Sports journalists show bias on Twitter

Sports journalists may show more bias on social media sites than they do in their newspaper reports. This is the suggestion of new research published in the Journal of Sport Communication, which found that while writers tend to use Twitter similarly to how they do traditional media channels, there are some notable differences.

Investigators from Clemson University and the University of Louisville discovered journalists may post commentaries on the microblogging site that reflect a personal involvement lacking pretenses regarding objectivity or impartiality.

Mario Hambrick, Assistant Professor in the Health and Sport Sciences Department at the University of Louisville, noted: "The behaviour of the 151 sports journalists analysed appear to have blurred personal and professional boundaries as they mocked fans and promoted their competitors."

In addition, it was shown that writers may take part in highly-charged interactions with fans via Twitter.

Jimmy Sanderson, Assistant Professor in the Communication Studies Department at Clemson University, noted social media appears to increase a journalist's willingness to step away from their professional spheres.

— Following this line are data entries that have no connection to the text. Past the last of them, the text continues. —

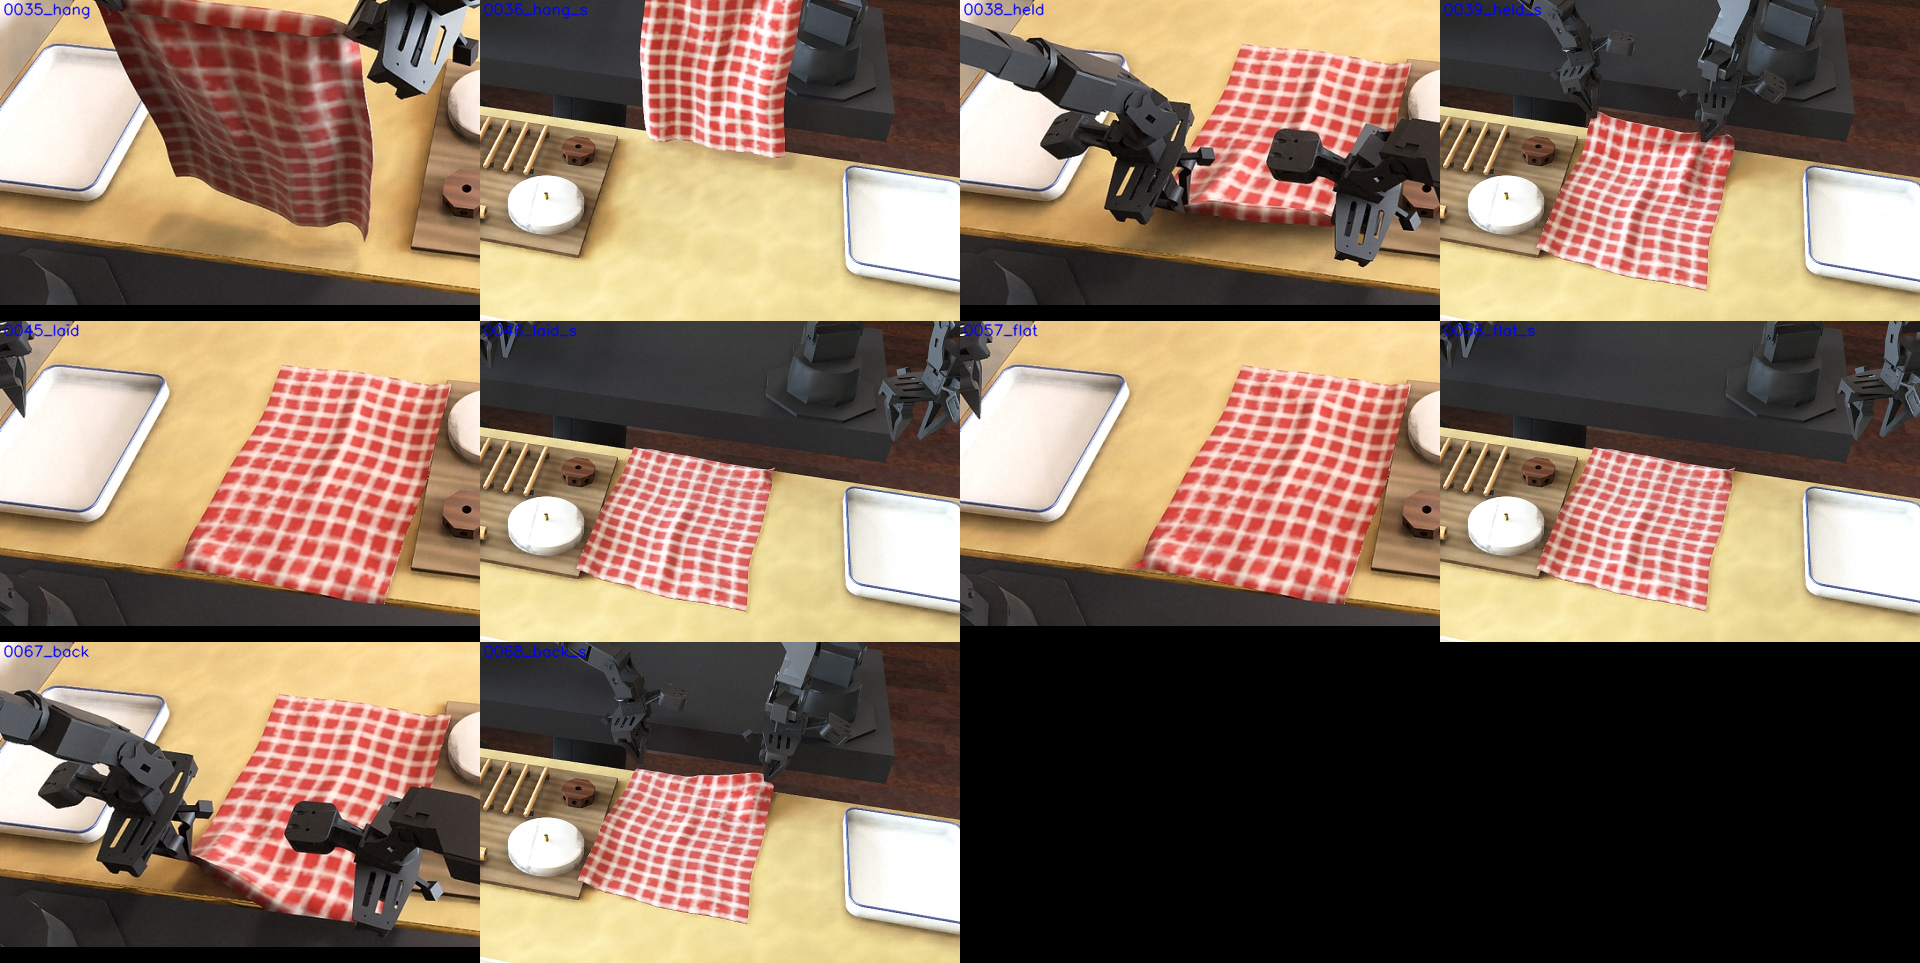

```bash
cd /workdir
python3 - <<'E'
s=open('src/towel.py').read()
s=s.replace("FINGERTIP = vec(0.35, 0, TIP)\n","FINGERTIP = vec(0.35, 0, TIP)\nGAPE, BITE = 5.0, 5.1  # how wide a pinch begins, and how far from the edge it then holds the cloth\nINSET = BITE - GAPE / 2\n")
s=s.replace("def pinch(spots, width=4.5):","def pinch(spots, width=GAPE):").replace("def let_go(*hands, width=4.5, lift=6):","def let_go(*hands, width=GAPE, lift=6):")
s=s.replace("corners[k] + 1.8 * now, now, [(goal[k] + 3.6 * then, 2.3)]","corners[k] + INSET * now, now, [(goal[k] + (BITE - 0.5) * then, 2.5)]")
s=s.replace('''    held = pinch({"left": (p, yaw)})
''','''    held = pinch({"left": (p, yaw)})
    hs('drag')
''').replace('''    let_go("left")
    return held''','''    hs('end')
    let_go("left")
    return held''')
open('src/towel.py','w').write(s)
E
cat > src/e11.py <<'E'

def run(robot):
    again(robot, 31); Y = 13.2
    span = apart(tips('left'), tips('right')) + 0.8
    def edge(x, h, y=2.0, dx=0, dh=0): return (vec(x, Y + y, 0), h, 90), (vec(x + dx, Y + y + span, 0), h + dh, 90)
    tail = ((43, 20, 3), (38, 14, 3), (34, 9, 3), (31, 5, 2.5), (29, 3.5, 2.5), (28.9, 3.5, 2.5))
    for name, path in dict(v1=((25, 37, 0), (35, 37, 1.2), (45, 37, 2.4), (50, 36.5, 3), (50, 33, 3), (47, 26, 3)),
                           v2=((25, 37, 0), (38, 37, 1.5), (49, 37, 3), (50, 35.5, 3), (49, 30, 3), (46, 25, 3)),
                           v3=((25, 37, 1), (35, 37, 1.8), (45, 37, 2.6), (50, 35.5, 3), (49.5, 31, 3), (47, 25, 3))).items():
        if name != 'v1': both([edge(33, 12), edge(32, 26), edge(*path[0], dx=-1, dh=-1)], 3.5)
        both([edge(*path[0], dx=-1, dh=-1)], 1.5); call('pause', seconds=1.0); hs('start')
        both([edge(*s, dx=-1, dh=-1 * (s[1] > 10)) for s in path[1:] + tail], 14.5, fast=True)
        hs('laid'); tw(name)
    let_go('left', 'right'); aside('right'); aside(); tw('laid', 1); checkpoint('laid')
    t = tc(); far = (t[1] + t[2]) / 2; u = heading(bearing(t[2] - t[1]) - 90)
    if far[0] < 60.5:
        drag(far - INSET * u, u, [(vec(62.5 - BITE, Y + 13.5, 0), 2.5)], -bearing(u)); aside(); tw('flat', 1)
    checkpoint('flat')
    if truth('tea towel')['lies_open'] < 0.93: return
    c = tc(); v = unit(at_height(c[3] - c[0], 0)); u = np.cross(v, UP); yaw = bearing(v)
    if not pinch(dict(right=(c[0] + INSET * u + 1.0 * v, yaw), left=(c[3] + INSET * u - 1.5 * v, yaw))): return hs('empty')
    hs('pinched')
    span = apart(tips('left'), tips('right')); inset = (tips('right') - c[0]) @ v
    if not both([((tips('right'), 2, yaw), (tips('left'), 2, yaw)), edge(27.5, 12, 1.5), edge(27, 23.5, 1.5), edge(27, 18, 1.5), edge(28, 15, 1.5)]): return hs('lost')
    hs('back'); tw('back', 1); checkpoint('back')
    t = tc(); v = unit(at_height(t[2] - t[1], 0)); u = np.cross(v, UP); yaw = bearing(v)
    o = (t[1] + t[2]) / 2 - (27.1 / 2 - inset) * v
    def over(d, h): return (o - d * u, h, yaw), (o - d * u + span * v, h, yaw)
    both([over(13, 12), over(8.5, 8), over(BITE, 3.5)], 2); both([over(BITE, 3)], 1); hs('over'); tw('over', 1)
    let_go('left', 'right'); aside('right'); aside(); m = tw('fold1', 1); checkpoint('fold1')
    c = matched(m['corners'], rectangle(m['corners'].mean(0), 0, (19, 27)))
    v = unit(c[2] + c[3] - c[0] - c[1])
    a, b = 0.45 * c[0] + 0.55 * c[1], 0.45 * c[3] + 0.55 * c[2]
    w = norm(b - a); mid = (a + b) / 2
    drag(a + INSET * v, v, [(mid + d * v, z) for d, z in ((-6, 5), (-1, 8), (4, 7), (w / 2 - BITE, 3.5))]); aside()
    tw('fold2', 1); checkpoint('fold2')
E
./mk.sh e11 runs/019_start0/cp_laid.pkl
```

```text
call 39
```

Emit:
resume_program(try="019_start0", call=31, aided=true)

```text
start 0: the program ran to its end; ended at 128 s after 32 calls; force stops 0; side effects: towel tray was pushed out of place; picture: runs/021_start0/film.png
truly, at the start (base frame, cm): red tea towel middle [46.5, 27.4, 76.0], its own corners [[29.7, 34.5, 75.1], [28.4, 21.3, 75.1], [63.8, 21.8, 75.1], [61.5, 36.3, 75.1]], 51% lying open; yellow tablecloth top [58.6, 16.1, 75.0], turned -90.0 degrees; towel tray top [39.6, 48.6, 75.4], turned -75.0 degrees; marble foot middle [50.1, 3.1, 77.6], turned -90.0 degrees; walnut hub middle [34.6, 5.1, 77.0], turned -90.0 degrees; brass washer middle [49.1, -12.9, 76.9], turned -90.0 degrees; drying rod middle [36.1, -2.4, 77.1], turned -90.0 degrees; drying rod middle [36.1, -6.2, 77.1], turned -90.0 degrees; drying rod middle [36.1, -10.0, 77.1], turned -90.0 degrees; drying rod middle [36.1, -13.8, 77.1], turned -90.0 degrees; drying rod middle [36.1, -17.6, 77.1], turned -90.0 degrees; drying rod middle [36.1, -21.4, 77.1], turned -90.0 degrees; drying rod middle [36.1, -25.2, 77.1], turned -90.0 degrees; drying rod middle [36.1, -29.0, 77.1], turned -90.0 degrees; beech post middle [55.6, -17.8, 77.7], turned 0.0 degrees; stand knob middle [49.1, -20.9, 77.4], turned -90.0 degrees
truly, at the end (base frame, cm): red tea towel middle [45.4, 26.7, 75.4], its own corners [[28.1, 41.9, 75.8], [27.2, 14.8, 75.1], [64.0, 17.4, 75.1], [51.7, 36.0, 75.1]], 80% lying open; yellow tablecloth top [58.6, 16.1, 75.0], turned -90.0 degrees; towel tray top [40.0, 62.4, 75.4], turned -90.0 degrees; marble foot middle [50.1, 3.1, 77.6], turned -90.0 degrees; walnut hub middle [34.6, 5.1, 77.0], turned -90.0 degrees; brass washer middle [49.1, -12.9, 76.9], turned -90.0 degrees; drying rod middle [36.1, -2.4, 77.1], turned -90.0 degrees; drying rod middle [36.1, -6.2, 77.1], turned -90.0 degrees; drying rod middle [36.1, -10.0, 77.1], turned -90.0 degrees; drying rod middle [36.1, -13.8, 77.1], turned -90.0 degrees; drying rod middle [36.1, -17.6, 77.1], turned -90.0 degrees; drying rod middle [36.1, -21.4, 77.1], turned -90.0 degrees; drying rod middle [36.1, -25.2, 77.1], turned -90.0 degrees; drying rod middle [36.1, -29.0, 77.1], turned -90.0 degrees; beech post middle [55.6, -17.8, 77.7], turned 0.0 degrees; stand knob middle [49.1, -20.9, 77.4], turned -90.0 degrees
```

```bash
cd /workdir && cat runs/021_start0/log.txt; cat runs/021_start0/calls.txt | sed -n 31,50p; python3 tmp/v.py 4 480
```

Alan Redman, a Chartered Psychologist and Chair of the Society's Division of Occupational Psychology, adds:

"The loosening effects of social media sites like Twitter on people's inhibitions are well known. It comes as little surprise that sports journalists may let their professional impartiality slip while on Twitter, as suggested by this research.

"For many years, psychologists have explored the effects of processes like 'deindividuation' on behaviour in conditions where perceptions of anonymity and distance vary from face-to-face contact. And not even psychologists are immune to the same effects while tweeting."